Securities regulators require full, true and plain disclosure of material facts by public companies, and there have been several instances in recent months where regulators have looked at specific industries.
A case in point is a Canadian Securities Administrators release on Feb. 23, 2015. It notes that staff of the British Columbia, Alberta, Ontario and Quebec securities commissions reviewed the disclosure of some 62 companies -- the majority of which were previously junior mining companies -- that intend to get involved in the medical marijuana industry.
In reviewing these would-be medical marijuana moguls the regulators found that 25 of them "raised serious investor protection concerns relating to balanced disclosure." As to the remaining 37 companies, they generally requested that the exchanges where their shares were listed halt trading pending the release of "more detailed and comprehensive information" about their intention to get into the medical marijuana business.
I suggest that anyone planning to invest in this area recognize the speculative risks and be prepared to see their investment go up in smoke. Only a handful of companies are Health Canada licensed producers under the Marihuana (sic) for Medical Purposes Regulations, far below the number of public companies planning to enter the medical marijuana business.
Dealers -- in securities as opposed to pot -- are required to know their product before making a recommendation to clients, and the CSA's release would be pertinent to dealers, their sales people, investors, as well issuers who are required to provide "sufficient and balanced disclosure related to their change in business to the medical marijuana field." The regulators are concerned that the companies benefited from "an immediate increase in their share price" when they announced their intention even though they omitted "important information such as the stage of their plans and any risks and uncertainties related to those plans." I'm generally suspicious when shares of speculative issues jump on limited disclosure and wonder who are the sellers.
The same concerns would generally apply to any public company intending to change its field of business. Too bad the CSA didn't release the names of any of the companies because their success or failure in their previous businesses might be an indication of how investors would fare in their intended new ventures.
Even when companies generally provide adequate disclosure, it is important that the people selling their stocks understand the products. Along these lines, the Financial Services Commission of Ontario and the Mutual Fund Dealers Association announced in January that mutual fund dealers who have salespeople also licensed as mortgage agents and brokers must also be licensed as mortgage brokers by FSCO if they want to sell syndicated mortgages. These can be complicated products, and since a mutual fund dealer is responsible for the actions of its salespeople it makes sense for the dealer to be a mortgage broker too. The salespeople would be required to take specialized courses to get licensed.
The FSCO and MFDA announcement follows a FSCO Public Alert last year regarding unlicensed syndicated mortgages. It received complaints about non-licensed businesses offering mortgage investments though websites and using terms like "guaranteed high rates of return" or "secured by real estate" or "RRSP and LIRA eligible."
In late 2013 the OSC announced that two individuals were charged with one count of trading without registration and one count of trading in securities when they were prohibited from trading. The charges stemmed from sales of syndicated mortgages.
They pleaded guilty to one count of breaching an Ontario Securities Commission (OSC) cease trade order and last month Bernardo Giangrosso was sentenced to 90 days in jail and two years' probation while his partner Naida Allarde Giangrosso was fined $5,000 and sentenced to two years' probation.
Also in January the Ontario Securities Commission issued a report on its staff's review of real estate investment trust distributions disclosure.
REITs own income-producing real estate assets. They tend to appeal to investors who look for predictable cash flow. The OSC looked at 30 REITs that had their head offices in Ontario specifically to assess the "quality and sufficiency" of disclosure regarding the sustainability of their distributions.

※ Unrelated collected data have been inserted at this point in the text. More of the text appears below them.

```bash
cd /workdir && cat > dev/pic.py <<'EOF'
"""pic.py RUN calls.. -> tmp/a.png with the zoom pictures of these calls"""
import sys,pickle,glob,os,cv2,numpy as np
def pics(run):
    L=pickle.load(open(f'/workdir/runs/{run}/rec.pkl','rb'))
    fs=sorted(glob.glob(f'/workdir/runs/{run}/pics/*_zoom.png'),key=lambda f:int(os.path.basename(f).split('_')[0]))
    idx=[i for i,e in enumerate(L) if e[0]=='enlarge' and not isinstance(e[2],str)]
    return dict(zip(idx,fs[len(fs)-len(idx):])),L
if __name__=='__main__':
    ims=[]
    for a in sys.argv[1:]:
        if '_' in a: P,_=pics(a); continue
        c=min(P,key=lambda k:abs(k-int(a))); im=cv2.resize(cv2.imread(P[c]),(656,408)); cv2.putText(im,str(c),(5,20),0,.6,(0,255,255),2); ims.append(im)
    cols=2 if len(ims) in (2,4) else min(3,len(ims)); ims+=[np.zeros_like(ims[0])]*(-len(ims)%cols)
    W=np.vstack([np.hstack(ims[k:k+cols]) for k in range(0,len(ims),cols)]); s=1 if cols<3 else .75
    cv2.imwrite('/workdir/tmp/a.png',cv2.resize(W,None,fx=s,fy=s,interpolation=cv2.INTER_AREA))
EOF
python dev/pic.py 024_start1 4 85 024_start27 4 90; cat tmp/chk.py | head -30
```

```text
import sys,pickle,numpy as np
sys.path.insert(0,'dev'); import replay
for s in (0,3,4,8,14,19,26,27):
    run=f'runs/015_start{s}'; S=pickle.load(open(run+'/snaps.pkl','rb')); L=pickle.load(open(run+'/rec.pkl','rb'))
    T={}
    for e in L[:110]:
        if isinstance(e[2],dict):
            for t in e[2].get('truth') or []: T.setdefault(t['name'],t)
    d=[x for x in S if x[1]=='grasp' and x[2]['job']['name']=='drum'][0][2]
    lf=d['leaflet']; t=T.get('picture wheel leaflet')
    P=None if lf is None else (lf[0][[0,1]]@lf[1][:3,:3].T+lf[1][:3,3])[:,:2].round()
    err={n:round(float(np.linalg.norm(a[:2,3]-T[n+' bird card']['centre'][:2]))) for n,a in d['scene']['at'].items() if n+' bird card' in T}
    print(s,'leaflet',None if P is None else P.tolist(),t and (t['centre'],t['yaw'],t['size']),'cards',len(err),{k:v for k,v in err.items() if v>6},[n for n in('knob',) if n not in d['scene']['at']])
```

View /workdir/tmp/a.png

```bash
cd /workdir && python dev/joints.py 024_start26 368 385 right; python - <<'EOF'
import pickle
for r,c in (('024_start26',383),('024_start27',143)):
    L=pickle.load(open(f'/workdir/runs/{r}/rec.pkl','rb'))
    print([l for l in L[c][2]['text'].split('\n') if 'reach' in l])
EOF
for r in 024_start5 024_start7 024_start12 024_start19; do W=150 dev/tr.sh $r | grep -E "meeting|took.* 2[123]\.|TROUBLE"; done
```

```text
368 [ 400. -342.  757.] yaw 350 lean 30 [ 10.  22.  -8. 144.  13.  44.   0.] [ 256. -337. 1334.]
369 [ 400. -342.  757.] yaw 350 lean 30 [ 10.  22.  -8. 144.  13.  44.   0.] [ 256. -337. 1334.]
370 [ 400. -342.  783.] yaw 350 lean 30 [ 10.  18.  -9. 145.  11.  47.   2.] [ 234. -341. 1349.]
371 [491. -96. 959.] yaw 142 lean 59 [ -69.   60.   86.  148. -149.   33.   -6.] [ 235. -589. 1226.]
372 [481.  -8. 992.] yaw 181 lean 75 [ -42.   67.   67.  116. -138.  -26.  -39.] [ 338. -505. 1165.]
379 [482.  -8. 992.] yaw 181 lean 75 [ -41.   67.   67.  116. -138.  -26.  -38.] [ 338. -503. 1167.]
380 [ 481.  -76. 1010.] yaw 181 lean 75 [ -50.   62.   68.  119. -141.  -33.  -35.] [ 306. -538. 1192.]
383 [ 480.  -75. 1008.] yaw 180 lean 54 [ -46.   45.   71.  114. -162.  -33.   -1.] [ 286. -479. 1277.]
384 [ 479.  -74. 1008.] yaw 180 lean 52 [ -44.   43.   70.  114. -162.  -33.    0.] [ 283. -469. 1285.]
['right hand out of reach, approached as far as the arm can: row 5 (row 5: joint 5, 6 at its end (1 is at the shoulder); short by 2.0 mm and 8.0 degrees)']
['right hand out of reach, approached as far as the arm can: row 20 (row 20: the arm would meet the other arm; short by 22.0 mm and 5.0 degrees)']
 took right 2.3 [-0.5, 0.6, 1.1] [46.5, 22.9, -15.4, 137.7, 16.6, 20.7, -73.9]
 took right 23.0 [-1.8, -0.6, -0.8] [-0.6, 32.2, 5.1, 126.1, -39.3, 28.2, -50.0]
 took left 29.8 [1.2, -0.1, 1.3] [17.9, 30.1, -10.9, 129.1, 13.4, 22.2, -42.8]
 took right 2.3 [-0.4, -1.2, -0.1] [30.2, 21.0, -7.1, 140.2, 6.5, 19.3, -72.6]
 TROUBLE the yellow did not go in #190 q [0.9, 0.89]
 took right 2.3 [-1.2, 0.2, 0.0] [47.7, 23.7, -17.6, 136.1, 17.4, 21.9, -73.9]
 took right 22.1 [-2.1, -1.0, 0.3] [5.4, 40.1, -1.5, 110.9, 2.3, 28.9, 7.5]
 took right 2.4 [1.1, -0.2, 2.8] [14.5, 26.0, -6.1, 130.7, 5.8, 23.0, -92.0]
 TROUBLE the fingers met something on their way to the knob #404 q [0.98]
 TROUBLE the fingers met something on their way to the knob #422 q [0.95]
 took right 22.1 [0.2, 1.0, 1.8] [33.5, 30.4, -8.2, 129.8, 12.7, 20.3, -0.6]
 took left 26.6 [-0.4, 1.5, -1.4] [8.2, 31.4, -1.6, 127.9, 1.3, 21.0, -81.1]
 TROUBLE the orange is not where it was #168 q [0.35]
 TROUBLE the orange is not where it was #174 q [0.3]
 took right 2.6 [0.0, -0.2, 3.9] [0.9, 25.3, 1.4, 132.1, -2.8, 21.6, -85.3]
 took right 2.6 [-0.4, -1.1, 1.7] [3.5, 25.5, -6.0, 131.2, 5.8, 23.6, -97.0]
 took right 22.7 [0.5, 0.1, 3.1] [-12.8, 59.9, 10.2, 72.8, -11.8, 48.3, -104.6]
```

Key concerns pertained to distributions paid to investors by some REITs which exceeded the cash flows from these REITs' real estate properties. The yields might seem impressive to the unsophisticated investor but part of the money paid out might be financed by debt. The more a REIT borrows the more interest it has to pay and the less cash flow will be available to distribute to investors. The OSC found that 33% of REITs paid distributions that exceeded cash flow and that none of these provided "expected disclosures" about their excess distribution.
Furthermore it found that the amounts that were distributed by 70% of those REITs exceeded 10% of annualized cash flows. A dealer recommending a REIT to a client of course would have the expertise to understand financial statements and explain the risks to clients, including the potential impact of excess distributions. But people making their own decisions with little experience in complicated debt investments might need more extensive disclosure from the issuers. The OSC sets out several examples of improvement. It also requires REITs to comment on the sustainability of excess distributions and to provide immediate disclosure when a company makes a decision to cut distributions, "even before a company's directors approve it if the company thinks it is probable they will do so."